上半期の水産物貿易縮小、輸入は円高響かず輸出足踏み

2016年7月29日

 財務省が28日に発表した6月の貿易統計によると、水産物は輸入、輸出とも数量が前年を大きく下回り、全体的に縮小が続いた。1~6月上半期では円高傾向にもかかわらず輸入の国際競争力は回復せず、輸出は逆風の煽(あお)りを受けて足踏み状態となっている。
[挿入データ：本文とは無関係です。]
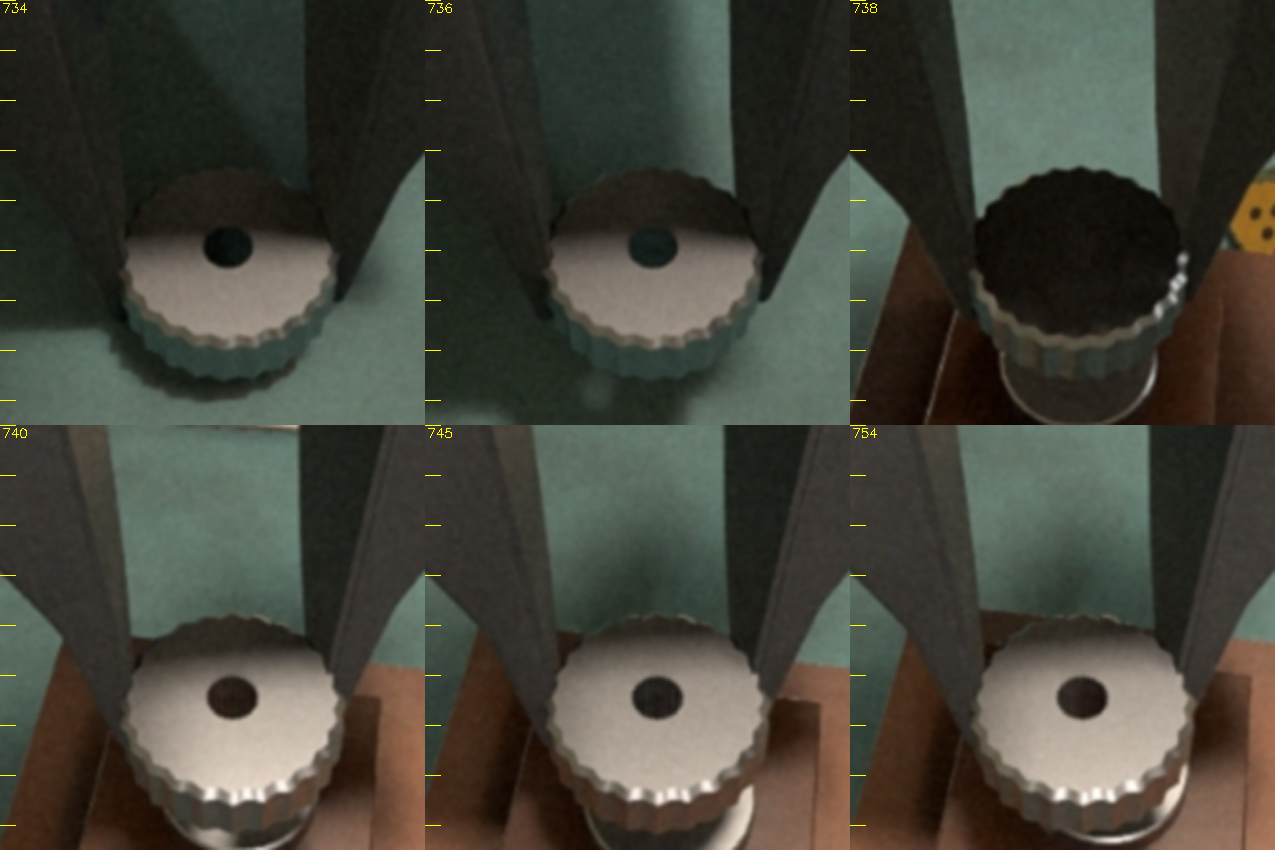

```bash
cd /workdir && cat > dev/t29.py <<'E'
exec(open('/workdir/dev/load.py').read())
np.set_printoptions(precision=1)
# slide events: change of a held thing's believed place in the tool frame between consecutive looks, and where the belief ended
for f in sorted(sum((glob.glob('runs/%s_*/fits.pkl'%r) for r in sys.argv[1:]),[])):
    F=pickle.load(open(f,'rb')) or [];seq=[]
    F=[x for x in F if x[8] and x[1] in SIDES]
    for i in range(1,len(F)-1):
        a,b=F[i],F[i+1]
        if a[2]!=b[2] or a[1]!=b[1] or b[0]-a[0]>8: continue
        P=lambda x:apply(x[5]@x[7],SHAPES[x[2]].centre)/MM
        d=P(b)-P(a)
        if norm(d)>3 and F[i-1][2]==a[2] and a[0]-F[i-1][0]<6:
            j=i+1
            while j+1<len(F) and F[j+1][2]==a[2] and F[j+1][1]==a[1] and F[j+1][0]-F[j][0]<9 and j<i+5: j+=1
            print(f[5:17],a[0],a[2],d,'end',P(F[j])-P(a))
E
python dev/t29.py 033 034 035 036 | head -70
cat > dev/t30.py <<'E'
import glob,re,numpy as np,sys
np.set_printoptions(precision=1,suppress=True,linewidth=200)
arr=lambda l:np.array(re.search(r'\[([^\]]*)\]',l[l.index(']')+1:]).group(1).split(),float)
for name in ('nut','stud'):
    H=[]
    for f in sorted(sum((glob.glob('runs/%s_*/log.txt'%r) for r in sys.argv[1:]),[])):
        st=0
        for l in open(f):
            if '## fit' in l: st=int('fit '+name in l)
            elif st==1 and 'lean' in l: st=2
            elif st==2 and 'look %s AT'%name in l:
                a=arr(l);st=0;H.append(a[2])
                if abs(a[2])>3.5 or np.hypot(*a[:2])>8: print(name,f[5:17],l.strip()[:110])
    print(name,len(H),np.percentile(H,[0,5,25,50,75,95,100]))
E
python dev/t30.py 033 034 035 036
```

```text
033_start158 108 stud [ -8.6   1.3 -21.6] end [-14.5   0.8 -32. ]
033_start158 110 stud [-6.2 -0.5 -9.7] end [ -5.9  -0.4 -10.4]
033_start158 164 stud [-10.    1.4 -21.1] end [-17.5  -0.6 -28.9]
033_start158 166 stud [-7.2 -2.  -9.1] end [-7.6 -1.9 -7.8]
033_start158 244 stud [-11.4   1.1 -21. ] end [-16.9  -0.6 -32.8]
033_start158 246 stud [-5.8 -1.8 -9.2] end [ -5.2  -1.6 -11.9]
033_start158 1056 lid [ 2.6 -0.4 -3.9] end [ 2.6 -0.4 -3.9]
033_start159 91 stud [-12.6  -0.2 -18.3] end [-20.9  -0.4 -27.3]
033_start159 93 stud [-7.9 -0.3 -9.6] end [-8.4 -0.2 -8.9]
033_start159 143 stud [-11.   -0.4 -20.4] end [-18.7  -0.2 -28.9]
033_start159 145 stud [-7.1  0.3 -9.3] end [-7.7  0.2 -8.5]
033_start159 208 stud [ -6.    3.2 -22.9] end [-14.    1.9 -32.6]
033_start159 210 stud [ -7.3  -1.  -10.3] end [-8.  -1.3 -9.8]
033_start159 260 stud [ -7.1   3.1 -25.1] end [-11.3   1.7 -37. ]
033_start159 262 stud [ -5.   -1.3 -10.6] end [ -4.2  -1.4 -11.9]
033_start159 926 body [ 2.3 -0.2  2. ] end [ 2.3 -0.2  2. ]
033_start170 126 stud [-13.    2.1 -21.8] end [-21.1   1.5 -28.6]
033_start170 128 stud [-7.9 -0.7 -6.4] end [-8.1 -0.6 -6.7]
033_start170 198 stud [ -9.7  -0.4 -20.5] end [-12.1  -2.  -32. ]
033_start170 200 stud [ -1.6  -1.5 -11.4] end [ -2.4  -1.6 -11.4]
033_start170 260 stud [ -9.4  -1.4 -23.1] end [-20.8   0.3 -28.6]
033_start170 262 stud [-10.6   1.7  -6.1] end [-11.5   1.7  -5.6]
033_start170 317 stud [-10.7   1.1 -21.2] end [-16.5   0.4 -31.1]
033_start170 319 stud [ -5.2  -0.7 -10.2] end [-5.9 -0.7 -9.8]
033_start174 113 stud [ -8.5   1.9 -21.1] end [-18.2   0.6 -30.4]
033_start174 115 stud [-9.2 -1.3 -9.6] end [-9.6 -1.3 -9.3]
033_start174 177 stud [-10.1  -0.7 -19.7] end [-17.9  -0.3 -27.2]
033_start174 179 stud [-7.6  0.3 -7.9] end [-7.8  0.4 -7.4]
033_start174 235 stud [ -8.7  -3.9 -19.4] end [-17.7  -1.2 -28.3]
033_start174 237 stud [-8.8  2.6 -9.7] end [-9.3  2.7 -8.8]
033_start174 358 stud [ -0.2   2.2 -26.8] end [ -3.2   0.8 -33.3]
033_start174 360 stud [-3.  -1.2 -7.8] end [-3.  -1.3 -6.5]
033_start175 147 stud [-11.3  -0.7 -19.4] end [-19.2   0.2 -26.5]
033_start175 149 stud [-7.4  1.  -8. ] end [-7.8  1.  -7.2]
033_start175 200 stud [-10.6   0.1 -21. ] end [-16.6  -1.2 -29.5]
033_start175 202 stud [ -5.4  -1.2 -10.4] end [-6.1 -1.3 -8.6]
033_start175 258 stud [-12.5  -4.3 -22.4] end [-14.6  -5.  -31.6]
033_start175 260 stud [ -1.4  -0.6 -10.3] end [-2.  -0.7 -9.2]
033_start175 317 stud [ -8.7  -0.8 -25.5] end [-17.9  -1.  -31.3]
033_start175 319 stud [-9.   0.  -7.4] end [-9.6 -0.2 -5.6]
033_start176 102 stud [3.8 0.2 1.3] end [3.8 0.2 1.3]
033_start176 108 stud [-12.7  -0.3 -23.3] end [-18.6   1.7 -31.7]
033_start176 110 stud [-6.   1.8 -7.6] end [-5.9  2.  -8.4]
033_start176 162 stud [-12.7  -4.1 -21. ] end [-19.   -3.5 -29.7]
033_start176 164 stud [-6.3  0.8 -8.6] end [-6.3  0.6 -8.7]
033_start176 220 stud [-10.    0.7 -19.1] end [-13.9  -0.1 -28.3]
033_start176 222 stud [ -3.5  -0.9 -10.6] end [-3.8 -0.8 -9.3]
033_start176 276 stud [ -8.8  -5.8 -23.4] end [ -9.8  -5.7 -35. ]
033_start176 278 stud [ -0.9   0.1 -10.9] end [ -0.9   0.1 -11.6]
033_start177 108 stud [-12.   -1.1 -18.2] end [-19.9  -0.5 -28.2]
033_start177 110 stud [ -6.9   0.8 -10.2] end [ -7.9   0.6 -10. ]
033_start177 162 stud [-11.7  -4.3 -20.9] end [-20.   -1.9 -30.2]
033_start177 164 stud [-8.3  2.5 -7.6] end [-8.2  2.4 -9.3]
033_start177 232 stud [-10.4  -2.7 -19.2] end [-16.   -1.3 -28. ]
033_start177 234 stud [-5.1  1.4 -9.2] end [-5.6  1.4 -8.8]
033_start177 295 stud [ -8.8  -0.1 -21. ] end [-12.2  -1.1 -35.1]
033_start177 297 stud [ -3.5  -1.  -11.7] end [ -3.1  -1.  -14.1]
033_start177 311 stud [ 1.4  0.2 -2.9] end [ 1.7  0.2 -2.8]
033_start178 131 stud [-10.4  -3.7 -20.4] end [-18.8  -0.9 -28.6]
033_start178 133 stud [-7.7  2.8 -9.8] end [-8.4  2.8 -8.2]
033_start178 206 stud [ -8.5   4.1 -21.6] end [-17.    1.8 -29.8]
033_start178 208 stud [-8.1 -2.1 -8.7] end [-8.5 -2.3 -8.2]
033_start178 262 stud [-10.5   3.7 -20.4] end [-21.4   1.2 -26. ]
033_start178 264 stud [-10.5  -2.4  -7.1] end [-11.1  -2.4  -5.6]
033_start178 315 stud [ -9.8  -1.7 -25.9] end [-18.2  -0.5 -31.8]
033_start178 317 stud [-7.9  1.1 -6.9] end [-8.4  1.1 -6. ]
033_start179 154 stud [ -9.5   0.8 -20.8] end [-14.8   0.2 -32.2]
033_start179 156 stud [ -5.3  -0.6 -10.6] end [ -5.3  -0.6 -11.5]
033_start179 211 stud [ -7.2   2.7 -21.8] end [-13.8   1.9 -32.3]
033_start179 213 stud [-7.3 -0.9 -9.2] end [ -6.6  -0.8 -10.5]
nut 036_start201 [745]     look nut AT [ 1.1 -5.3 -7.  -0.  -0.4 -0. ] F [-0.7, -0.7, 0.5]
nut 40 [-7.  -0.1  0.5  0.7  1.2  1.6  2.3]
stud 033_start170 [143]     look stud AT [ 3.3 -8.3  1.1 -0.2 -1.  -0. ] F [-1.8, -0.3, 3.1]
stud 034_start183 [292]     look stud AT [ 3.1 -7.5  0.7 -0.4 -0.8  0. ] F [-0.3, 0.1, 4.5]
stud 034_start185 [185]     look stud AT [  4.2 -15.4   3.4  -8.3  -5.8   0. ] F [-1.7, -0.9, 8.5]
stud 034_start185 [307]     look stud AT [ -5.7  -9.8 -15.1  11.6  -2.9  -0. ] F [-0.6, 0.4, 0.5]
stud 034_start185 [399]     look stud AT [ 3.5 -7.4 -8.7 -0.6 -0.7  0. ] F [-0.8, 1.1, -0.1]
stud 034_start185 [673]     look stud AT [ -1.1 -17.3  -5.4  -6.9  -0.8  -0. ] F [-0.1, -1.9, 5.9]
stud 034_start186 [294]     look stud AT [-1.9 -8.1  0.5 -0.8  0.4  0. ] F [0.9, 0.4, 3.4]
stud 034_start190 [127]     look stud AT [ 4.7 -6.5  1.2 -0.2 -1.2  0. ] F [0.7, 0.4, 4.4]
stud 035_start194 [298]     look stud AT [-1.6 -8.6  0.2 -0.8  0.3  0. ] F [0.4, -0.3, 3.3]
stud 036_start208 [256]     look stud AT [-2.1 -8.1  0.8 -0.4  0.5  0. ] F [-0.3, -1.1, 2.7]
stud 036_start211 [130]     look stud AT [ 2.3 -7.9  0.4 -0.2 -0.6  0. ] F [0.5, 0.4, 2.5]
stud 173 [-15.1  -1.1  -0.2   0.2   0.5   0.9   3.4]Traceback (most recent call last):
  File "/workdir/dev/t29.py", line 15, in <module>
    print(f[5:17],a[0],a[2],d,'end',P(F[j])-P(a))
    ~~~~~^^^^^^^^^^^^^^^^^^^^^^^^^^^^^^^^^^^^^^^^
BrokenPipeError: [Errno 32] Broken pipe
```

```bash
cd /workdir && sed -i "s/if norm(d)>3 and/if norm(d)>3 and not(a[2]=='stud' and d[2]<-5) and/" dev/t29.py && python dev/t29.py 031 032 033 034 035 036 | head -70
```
 6月の輸入は18万トン、1224億円で、前年同月と比較して数量15・2%減、金額16・2%減と今年最大の落ち込みとなった。北米のニシンやスケソウスリ身、チリ産のギンなどサケ・マス全般、ウナギ蒲焼などが減少したためで、数量に伴い輸入額も大きく後退した。この結果6月までの上半期は112万4400トン、7545億円と前年同期比で数量6・1%、金額は6・8%減少した。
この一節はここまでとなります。